There is something about Bae Suah that really appeals to me. She has a talent to create an atmosphere I feel at home with.

“Milena, Milena, Ecstatic” is a short story about Hom Yun, a film director, very particular about his coffee drinking and reading habits, who gets an unexpected grant to make a 10-hour long semi-documentary about a girl searching for the mother who abandoned her as a child, set around the graves of the Scythians of the mountainous High Altai region. I felt the plot largely inconsequential, but that’s not a weakness. It’s the evocative ambiance of a café, in which the protagonist sits and thinks, his thoughts and impressions, or the certain association between “Letters to Milena” by Kafka that he reads and the grant foundation’s young assistant, begging him to take her with him on a journey to make his film that are of significance. The references to other works of art, be it plays by Beckett or the film “Hiroshima, Mon Amour” by Resnais, are inextricably related to the story and the way reality is perceived by Hom Yun. I found myself in the story as I often see people who remind me of characters in the books I have read or hear fragments of conversations or see situations that seem to be as if taken straight from certain films I have watched. They are part of life, part of reality.
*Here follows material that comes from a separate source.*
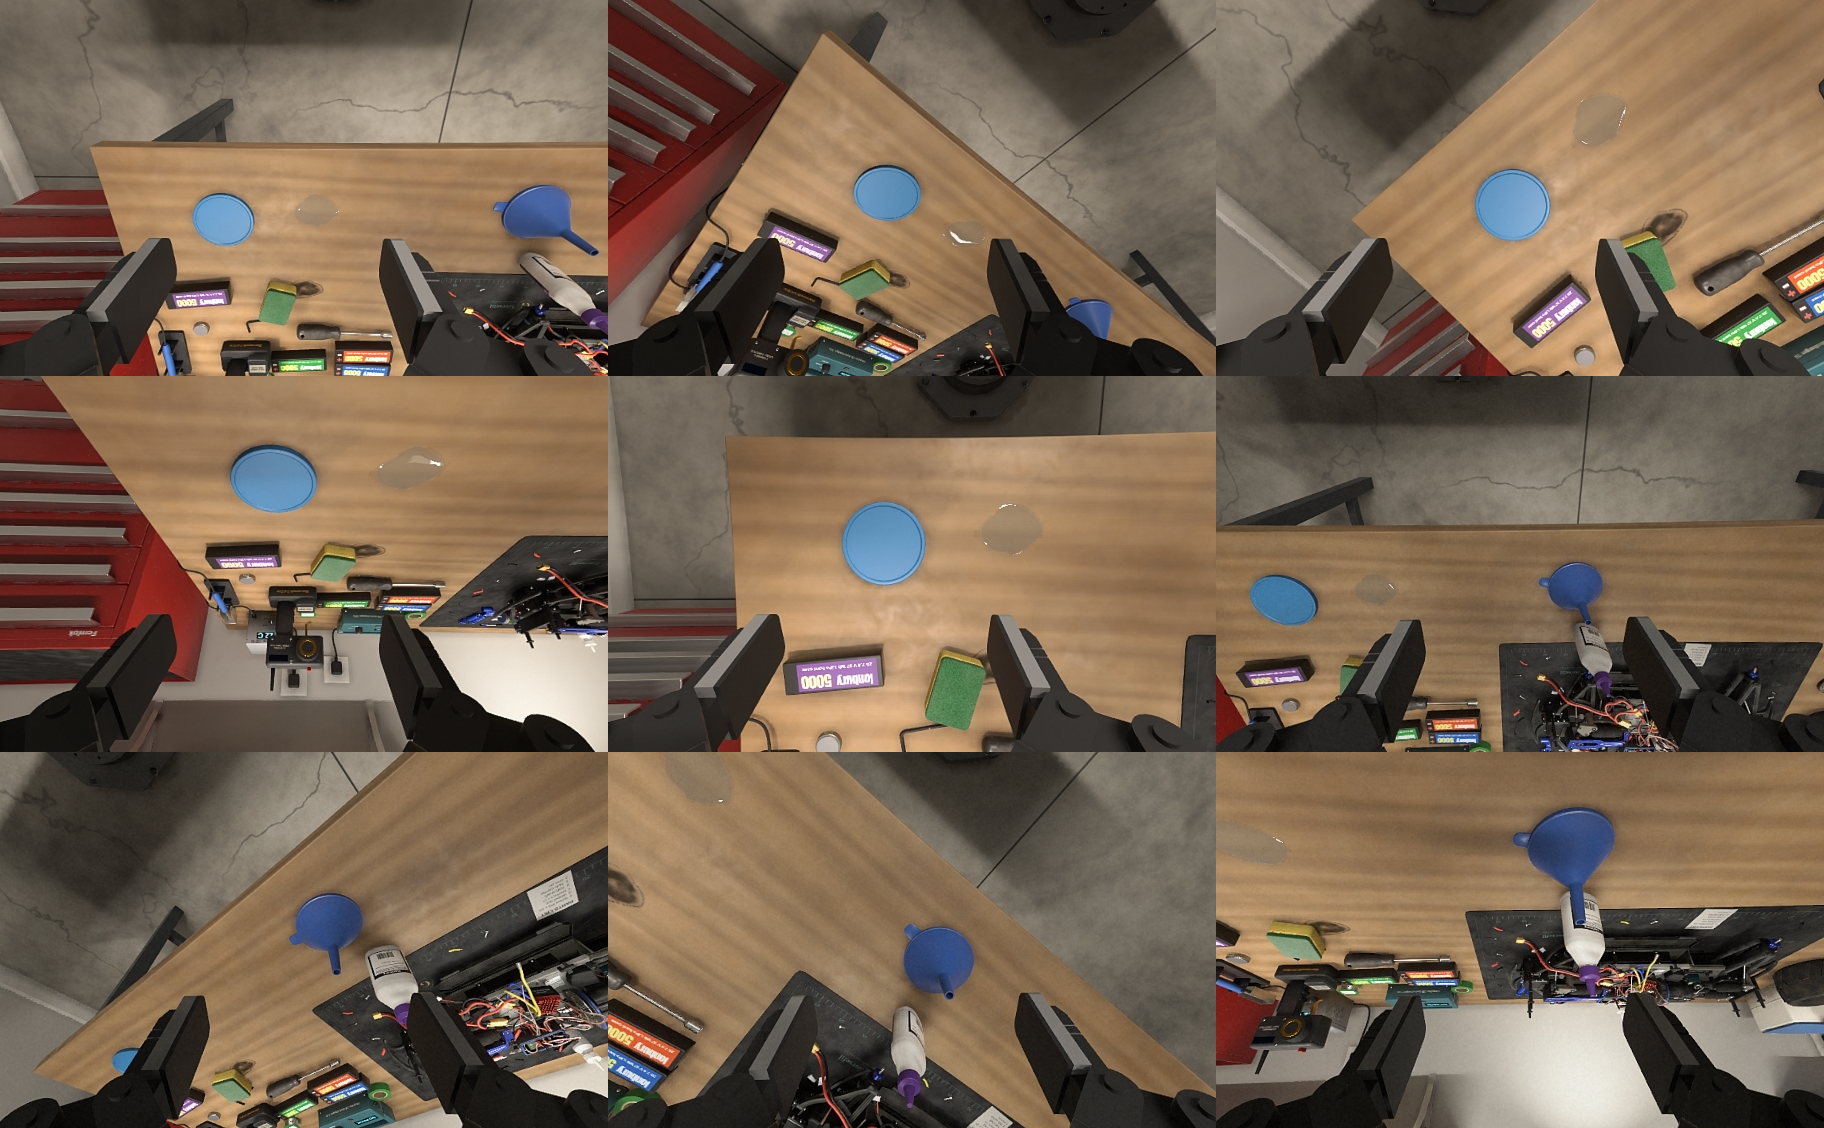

I read the story in one sitting and then immediately read it again. It’s a perfect book to read in a café, pausing at times to embrace everything around you and invite people you see to be part of the world created by Hom Yun created by Bae Suah’s. “Milena, Milena, Ecstatic” reminded me of the question Justine from Lawrence Durrell’s “The Alexandria Quartet” once asked: “Does not everything depend on our interpretation of the silence around us?”. The final experience of time and sounds by Hom Yun are particularly telling, though inconclusive.

This beautiful story reads like a dream, from which one wakes up with a sense of melancholia, wanting to immediately get back to it.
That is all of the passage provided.